私は、光の神力を限界以上に凝縮する。本来そういう用途で使われる『聖光穿』よりもさらに強い、超高圧縮の光の神気を作りだす。
「それを弾丸にして、拙者に撃ち出せと!?」
「できる?」
「できる……、と思う。拙者専用の神具であるこの風長銃エンノオズノは、形なき神気を打ち出す銃だ。風の神気が光の神気に置き換わっただけならば、恐らく問題はないはず」
よし。
ヒュエさんとはついさっき戦ったばかり。その時に見せた正確無比な射撃は、今でも背筋が寒くなるほどだ。
すべての属性に対して、少しずつだが優位性を持つ光の神気。
その超圧縮弾ならば、ラファエルを自動で守る風の防壁を貫通できるはず。そしてヒュエさんの精密な狙いでラファエルの頭を撃ち抜く。
これならば一撃で倒せる望みは見えてくる。
「しかし……、もし外したら……?」
「何言ってるの。ヒュエさんは私たちと戦った時、ほとんど的を外さなかったじゃない」
正直な話、相性のいい火の神気で身を守ったミラクちゃんがいなければ、確実に私たちは負けていた。

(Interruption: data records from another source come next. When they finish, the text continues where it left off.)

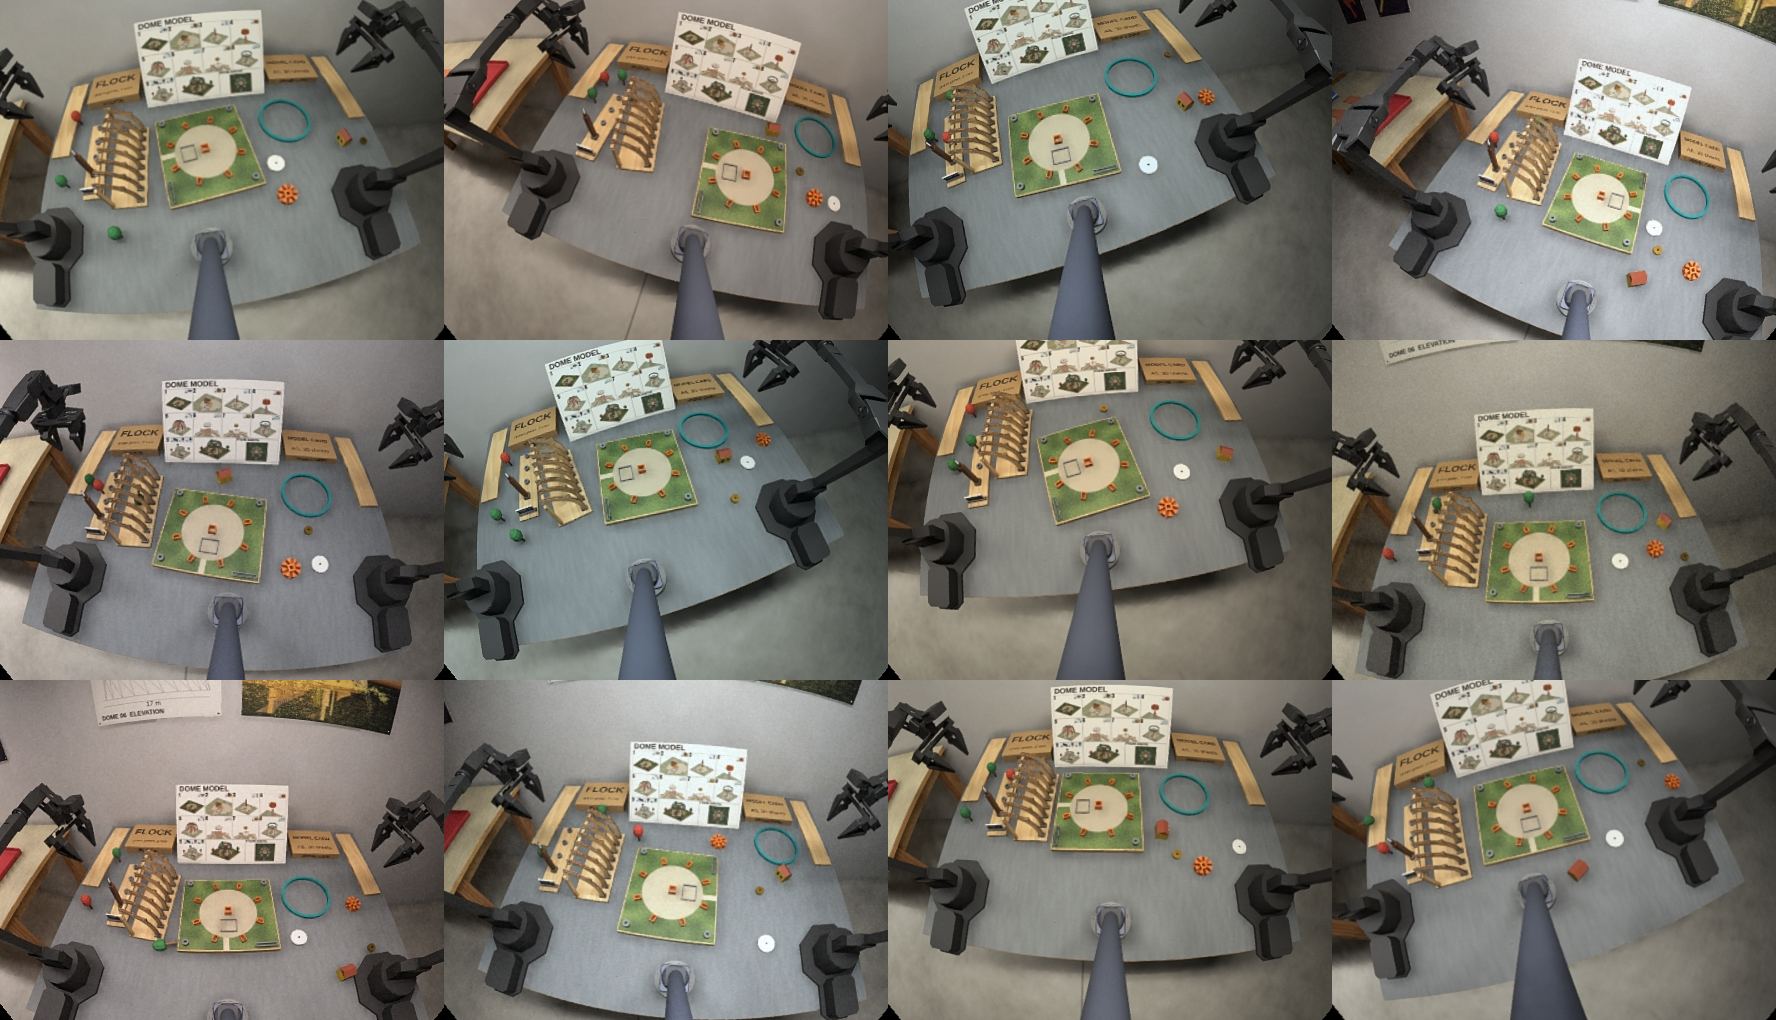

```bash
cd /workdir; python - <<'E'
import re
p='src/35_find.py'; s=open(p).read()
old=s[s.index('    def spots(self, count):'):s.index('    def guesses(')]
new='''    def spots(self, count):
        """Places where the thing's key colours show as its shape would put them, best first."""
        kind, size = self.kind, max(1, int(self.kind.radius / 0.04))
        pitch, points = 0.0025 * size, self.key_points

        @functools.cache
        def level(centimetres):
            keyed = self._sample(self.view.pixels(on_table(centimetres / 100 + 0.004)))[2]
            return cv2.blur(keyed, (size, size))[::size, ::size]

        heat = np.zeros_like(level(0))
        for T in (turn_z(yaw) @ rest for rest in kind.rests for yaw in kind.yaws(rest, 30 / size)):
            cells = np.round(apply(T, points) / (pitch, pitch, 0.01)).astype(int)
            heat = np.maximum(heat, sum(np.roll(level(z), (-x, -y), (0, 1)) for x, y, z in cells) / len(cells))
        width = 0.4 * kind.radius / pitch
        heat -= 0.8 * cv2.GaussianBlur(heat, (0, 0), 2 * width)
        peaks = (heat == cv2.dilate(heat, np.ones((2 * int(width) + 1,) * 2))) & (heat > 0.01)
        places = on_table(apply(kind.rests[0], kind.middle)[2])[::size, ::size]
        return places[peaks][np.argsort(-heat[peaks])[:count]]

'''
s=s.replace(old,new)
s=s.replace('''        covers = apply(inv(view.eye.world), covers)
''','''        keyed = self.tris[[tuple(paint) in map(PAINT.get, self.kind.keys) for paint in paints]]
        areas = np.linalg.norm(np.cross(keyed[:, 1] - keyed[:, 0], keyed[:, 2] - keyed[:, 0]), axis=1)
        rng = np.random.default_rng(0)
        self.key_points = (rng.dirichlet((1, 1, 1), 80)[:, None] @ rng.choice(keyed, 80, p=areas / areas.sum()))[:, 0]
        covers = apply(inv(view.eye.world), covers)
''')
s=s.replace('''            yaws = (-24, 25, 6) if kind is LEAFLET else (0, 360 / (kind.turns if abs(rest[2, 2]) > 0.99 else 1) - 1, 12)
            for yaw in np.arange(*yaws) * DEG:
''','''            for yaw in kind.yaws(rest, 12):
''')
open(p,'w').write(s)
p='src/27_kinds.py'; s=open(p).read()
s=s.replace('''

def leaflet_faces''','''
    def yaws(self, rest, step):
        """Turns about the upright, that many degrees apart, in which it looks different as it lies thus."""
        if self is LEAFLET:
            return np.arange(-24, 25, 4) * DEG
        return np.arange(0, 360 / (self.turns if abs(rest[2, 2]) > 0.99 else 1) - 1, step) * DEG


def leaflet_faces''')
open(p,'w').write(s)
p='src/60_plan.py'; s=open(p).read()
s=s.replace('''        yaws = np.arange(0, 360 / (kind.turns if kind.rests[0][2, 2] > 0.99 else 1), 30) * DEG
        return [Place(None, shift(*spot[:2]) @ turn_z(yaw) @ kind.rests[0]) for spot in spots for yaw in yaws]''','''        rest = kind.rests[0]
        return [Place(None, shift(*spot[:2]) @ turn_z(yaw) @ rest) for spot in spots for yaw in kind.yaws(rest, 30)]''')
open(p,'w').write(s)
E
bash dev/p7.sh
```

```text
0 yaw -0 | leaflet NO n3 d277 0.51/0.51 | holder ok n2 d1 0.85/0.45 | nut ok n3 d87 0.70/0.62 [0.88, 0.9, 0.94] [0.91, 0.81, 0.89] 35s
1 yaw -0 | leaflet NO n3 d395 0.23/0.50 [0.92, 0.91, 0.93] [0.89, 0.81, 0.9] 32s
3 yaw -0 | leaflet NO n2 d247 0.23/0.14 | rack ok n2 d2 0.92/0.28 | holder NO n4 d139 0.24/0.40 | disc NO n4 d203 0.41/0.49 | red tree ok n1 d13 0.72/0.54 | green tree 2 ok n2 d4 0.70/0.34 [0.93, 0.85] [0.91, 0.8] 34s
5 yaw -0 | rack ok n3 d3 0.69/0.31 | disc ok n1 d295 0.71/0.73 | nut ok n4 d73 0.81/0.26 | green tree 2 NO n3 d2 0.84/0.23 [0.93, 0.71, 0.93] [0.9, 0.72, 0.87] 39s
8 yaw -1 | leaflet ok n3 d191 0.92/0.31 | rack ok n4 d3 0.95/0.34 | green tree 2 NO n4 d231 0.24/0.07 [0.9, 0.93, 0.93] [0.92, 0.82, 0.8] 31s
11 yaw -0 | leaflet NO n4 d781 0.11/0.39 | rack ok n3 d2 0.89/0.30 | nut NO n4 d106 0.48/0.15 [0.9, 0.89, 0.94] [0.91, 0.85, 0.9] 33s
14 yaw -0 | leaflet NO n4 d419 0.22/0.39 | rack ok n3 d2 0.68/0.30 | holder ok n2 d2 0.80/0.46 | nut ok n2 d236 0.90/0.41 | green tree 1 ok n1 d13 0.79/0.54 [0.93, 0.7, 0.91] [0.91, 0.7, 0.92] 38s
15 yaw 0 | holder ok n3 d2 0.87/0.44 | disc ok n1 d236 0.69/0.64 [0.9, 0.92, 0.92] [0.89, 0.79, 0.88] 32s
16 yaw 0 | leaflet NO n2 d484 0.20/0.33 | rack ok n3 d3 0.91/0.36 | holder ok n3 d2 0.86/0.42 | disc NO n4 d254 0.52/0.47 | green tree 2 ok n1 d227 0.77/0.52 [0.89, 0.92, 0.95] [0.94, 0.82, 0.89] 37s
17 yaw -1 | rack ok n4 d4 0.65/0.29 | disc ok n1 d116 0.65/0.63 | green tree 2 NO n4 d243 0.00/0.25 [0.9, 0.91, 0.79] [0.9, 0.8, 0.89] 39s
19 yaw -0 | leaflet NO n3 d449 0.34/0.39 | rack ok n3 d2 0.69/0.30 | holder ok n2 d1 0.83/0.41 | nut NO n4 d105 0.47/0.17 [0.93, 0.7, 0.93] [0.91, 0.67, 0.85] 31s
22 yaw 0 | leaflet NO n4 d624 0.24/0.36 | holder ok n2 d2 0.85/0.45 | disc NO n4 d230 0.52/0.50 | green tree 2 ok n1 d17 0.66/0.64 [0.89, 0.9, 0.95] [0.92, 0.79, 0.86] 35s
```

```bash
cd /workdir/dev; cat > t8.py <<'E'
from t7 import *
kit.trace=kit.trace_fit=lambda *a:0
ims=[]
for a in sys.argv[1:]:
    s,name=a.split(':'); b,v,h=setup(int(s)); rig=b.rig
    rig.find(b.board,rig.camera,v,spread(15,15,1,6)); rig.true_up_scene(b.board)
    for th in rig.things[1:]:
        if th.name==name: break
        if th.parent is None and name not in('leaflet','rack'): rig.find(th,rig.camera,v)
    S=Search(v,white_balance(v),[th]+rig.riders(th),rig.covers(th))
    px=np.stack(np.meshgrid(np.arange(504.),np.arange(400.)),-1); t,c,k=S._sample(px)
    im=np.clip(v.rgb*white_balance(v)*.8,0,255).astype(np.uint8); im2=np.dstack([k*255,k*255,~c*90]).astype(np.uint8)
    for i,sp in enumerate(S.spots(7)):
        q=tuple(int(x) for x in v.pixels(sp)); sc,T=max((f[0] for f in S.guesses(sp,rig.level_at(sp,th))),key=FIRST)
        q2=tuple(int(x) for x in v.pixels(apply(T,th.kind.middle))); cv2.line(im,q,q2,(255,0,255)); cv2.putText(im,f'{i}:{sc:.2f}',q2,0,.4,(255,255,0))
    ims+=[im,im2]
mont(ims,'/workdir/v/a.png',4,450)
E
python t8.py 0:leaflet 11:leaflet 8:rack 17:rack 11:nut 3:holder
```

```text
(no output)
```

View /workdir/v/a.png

「私は、ヒュエさんの射撃能力を信じている。絶対当たるって。信じなきゃ始まらないことに、信じるのを迷っても仕方ない」
今日会ったばかりの人に、そこまで信頼を寄せるのもおかしいかもしれない。
しかしこれまで何度も修羅場をくぐってきた私の直感に従う。
この人は信じられるって。
「……信じようとする気持ちを捨てるところから、真の信じる心は生まれる。そうでしたね兄上様」
「え?」
「肩を貸してくれ」
「え? こう?」
ヒュエさんは私の肩に風長銃の銃身を置いて、固定した。
撃った瞬間に銃身がぶれ、狙いを外すのを避けるテクニックだろう。
「……的射も同じ。当てようとする望みを捨てなくては、的の真央を射通すことはできない。全身から力を抜く。意を消し、すべてを体に任せる。日頃から修練している通りに。実相無相。呼吸しながら呼吸を止める。……霜が降りるように、引き金を引く」
その瞬間がわからなかった。
あまりにも自然過ぎたからだろうか。凄まじいことのはずなのに。私までそれが、熟した実が風で落ちるかのような、当たり前の出来事に感じてしまった。
気づいた時には。
魔王ラファエルの頭部が粉々に砕け散っていた。